We have spent the last three or four days traveling among sites of the Ancestral Puebloan communities: the major cities and trading and travel network nodes of the Southwest between 800-1300 CE. Until this trip I had known these cliff dwellings, kivas, residual walls and communities under the name of Anasazi ruins. The word Anasazi is no longer in use, though, except on roadside motels and the occasional peeling informational placard. "Anasazi" is derived from a term in Navajo meaning ancient people or ancient enemies (the Navajo arrived in the region from Canada around 1400 CE). But the Puebloan people have never left, as we have learned from Native tour leaders, National Park rangers, and our travel reading. Today's Native Puebloan communities of New Mexico and Arizona include Conchiti Pueblo, Jémez Pueblo, Pecos Pueblo, and Taos Pueblo (occupied continuously for over 1000 years), among others, all independent sovereign nations, all with their own language. Their members are the descendants of those who built the large multi-story, 100+ room structures that are now known as Bandelier National Monument; Chaco Culture National Park; Mesa Verde National Park; Canyon de Chelly National Park; and many others throughout the Four Corners region.

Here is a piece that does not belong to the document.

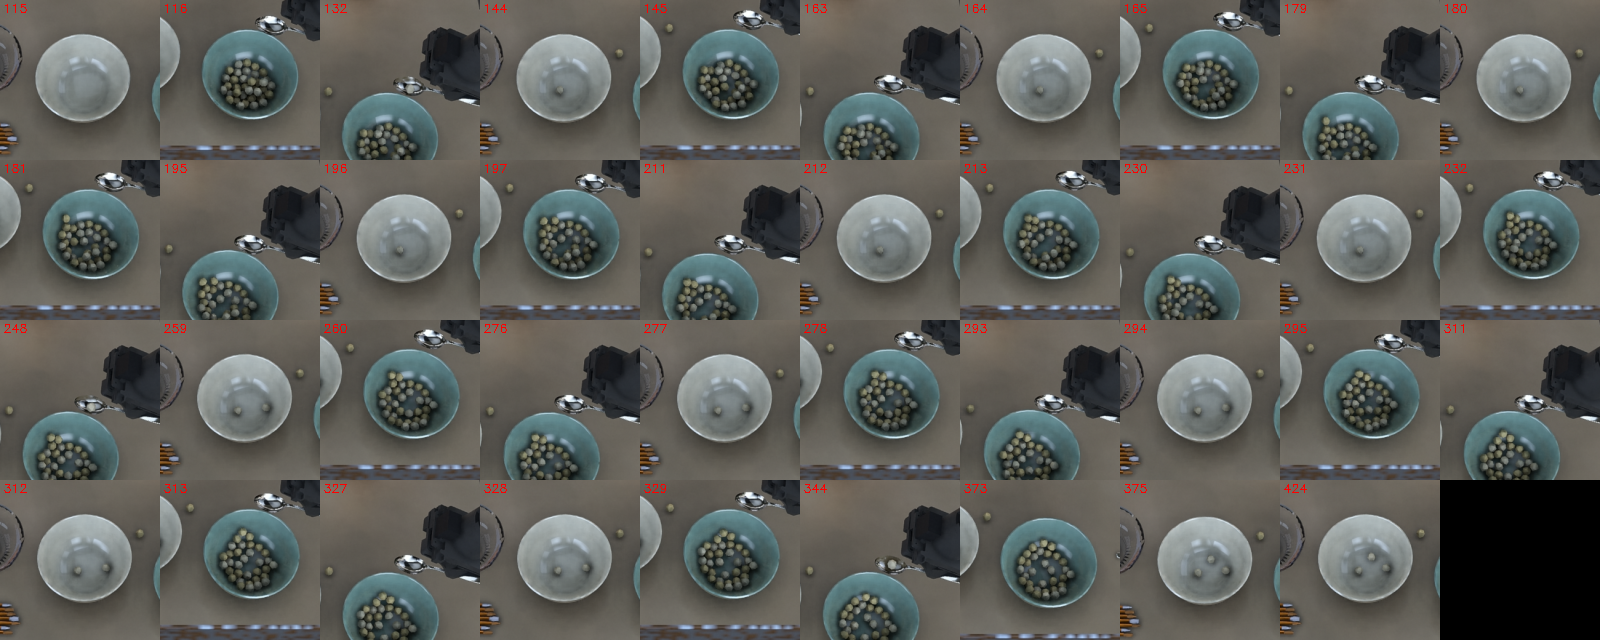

Taos Pueblo, continuously occupied for over 1000 years

Taos Pueblo, continuously occupied for over 1000 years

The idea of the Anasazi as out of time and absent lines up with the ideologies of the "vanishing" Native of long nineteenth-century U.S. practices of Indian Removal, which I had also been taught as an 11 year old, traveling this region over 30 years ago. Imagining ancient peoples who mysteriously disappeared—because of drought? enemy combat? migration by choice?—is far more palatable for white Americans than confronting either a genocidal past or a present of neglect, mistreatment, and economic and educational inequality. The narrative of today's Ancestral Puebloan history in National Parks and Monuments is "Puebloans are still here."

The last three days of our National Park visits, that is, have been either on or accessed through Native sovereign lands. I am keenly aware that our roadtrip is taking place during the hyper U.S. nationalism of the Olympic broadcast, which we see in the breakfast areas at the motels at which we have been generally staying. None of us has been interested in watching the Games in our various motel rooms, which may be because of NBC's execrably gendered coverage and "human interest"-oriented narrative obliteration of the events. I'd like to imagine, though, that it is because we have not been in the U.S. in these past few days while on the lands of the Ancestral Puebloans and their contemporary Native descendants, and feel no connection to such affiliations. (The truth, no less pretentious, is that our kid was ripping through the latter two Hunger Games books and wanted to have family reading parties at night rather than watch TV.)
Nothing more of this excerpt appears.